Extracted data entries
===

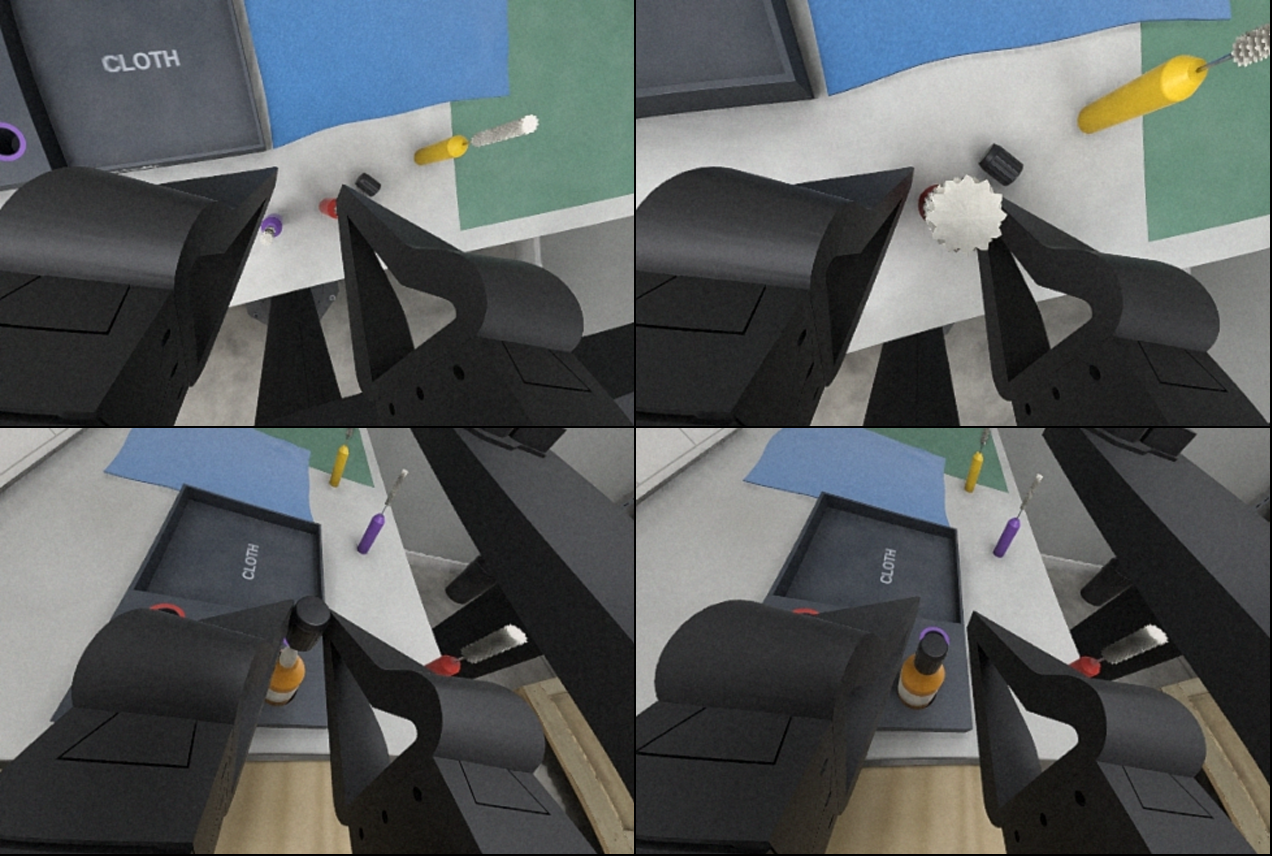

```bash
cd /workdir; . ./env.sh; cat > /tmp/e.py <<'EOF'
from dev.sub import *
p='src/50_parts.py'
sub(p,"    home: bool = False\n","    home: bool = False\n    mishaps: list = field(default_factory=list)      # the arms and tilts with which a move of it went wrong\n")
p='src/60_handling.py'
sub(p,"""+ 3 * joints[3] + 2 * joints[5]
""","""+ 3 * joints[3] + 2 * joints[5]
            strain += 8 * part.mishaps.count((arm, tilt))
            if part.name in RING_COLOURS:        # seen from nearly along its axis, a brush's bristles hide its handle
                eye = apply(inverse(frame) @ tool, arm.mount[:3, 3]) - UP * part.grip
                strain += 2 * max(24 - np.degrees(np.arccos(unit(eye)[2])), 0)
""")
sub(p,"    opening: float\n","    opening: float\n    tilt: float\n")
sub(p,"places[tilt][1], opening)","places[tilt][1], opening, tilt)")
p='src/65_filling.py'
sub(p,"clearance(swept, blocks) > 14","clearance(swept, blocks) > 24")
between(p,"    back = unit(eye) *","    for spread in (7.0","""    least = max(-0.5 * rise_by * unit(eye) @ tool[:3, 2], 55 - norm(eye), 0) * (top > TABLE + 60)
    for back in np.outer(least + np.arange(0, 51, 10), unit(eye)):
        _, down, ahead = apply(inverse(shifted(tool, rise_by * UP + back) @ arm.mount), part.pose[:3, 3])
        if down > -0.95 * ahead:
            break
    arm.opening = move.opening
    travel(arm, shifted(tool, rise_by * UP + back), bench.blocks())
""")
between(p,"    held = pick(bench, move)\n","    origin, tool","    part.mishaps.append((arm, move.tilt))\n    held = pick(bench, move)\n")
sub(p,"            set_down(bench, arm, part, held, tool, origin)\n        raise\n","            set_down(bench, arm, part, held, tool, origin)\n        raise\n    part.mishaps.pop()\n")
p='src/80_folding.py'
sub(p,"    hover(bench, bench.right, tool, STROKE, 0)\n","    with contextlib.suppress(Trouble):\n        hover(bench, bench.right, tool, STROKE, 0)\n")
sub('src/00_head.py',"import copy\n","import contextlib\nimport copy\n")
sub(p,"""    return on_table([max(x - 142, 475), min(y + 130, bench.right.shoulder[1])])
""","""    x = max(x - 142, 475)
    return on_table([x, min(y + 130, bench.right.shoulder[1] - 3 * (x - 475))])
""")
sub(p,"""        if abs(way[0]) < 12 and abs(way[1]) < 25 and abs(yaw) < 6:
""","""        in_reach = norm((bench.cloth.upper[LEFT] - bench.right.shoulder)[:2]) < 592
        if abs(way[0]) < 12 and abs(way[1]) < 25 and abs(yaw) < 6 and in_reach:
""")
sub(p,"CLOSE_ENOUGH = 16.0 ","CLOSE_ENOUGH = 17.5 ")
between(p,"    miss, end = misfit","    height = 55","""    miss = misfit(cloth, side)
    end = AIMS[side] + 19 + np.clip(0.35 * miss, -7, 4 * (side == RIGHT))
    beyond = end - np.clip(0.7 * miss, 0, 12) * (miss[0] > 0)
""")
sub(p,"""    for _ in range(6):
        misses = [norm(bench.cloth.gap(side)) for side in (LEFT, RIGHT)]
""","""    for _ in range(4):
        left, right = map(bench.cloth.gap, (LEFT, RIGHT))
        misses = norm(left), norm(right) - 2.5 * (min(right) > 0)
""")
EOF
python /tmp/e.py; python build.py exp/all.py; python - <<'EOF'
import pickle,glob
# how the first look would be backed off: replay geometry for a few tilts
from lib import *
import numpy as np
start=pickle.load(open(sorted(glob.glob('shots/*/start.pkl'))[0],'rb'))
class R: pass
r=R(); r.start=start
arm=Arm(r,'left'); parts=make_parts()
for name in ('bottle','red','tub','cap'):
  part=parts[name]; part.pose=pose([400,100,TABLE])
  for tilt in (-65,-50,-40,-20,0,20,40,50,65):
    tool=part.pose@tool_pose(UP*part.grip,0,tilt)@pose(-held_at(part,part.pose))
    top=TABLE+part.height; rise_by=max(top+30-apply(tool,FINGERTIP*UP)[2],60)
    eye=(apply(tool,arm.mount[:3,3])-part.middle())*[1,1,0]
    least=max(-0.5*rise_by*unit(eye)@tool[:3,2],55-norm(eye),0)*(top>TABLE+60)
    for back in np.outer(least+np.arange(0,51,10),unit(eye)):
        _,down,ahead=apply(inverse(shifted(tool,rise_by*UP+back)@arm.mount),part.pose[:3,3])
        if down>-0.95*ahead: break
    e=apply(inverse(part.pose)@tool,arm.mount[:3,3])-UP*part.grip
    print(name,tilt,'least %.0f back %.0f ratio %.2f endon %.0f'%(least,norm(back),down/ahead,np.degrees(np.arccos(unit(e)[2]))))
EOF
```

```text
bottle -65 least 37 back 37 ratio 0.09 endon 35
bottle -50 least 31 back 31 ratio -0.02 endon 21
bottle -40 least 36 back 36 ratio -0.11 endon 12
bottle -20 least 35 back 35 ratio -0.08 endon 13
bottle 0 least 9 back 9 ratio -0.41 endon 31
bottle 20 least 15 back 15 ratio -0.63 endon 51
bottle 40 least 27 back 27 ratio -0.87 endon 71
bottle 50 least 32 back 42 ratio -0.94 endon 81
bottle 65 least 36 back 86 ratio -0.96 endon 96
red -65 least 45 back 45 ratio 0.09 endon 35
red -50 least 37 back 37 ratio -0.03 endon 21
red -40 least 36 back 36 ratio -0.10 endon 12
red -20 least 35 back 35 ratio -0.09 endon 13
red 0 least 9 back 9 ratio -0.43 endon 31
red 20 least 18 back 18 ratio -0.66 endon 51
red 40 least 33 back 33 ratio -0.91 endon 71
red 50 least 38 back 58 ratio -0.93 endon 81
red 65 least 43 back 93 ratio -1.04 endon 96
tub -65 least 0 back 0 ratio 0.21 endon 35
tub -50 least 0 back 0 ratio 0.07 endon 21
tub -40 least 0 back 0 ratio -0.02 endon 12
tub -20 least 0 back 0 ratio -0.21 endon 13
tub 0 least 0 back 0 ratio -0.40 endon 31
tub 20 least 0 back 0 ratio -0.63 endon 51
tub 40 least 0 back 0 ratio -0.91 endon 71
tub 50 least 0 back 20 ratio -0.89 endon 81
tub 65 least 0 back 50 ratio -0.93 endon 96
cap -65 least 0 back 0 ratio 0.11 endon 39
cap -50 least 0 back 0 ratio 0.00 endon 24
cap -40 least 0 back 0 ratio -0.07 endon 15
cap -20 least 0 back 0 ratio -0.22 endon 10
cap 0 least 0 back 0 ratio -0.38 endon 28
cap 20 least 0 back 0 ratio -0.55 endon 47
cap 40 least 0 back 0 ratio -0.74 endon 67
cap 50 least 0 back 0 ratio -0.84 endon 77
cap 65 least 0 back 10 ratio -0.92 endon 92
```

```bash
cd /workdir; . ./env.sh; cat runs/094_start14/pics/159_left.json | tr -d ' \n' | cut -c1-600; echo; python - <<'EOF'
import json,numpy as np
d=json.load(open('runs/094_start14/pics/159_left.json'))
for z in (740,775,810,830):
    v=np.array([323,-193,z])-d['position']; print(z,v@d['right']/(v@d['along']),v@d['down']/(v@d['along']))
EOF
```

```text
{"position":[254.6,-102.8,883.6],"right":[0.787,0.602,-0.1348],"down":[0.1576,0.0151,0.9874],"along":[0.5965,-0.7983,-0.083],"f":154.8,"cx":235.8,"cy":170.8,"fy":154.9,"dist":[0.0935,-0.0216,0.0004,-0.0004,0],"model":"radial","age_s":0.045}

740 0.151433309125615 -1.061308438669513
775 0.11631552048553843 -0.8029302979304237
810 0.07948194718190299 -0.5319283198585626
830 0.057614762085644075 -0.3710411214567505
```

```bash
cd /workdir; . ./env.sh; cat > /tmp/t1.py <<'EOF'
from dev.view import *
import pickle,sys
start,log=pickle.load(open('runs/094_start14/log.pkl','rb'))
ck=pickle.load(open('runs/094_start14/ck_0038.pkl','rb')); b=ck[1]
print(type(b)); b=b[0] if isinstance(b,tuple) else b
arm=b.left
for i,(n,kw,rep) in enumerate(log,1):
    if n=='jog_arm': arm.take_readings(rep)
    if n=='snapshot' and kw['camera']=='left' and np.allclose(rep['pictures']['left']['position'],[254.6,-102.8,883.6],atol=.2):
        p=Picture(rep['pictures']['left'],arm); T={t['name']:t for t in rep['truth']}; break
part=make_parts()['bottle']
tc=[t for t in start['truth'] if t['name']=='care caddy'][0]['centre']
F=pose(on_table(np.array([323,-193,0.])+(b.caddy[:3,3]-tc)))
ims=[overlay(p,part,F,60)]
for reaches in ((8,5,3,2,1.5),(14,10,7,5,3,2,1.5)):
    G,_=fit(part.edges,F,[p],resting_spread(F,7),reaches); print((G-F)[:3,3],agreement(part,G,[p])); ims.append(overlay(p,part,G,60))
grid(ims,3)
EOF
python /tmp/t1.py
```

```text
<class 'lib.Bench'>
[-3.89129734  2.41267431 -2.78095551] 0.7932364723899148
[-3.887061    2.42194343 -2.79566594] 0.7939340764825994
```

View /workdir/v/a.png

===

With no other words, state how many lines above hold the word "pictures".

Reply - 2